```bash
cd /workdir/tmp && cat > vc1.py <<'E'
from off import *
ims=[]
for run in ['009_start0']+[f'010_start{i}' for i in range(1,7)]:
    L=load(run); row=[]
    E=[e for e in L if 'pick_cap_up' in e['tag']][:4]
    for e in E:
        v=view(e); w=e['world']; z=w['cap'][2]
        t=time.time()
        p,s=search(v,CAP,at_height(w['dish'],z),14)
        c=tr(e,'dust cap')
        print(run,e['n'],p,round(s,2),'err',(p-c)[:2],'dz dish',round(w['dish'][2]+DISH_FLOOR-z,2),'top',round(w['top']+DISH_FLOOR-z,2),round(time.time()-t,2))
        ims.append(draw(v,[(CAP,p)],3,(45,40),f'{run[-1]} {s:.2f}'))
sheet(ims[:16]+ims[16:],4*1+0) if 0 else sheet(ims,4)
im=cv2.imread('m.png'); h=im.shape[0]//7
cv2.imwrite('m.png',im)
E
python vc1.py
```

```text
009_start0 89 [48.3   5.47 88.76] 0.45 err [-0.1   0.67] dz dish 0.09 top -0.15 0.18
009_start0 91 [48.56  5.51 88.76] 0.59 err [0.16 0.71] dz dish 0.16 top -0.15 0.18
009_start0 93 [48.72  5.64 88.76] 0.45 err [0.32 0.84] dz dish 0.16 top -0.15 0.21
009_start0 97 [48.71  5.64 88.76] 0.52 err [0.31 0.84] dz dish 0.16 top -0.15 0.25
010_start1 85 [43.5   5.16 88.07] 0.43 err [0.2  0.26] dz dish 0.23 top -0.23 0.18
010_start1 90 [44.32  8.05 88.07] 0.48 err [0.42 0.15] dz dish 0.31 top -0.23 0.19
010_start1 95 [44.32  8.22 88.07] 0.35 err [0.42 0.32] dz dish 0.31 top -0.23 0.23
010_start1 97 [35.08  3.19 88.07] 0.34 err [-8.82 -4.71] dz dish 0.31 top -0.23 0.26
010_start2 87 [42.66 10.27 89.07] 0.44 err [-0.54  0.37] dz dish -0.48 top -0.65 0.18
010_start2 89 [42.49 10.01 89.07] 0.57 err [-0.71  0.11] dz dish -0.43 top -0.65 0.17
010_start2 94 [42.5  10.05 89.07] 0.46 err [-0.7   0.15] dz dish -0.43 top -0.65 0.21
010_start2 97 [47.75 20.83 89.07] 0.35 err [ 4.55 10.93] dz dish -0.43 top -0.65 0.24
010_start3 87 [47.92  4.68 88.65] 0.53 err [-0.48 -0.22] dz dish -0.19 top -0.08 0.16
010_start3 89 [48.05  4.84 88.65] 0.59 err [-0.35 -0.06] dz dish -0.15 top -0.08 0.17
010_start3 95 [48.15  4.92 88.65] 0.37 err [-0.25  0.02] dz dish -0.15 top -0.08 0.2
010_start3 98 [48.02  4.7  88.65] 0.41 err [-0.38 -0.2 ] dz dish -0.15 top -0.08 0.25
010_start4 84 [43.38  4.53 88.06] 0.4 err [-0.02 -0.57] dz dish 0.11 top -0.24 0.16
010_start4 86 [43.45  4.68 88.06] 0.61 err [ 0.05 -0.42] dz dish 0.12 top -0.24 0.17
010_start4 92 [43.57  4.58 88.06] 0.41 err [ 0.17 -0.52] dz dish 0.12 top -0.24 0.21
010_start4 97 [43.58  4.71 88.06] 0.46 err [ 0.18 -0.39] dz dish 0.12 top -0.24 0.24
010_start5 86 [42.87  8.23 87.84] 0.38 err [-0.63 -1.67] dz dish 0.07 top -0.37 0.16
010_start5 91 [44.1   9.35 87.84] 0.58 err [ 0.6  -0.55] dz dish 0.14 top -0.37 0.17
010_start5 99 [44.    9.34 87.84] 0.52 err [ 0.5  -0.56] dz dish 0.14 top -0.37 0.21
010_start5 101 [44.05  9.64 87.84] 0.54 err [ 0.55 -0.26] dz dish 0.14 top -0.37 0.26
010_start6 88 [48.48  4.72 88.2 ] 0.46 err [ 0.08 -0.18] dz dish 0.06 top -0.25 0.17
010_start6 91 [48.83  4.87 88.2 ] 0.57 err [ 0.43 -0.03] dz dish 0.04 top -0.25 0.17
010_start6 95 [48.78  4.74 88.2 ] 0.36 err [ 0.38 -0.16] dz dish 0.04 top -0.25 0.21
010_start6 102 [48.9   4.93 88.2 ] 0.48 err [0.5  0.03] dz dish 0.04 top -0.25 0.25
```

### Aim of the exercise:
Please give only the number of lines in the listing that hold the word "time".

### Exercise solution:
2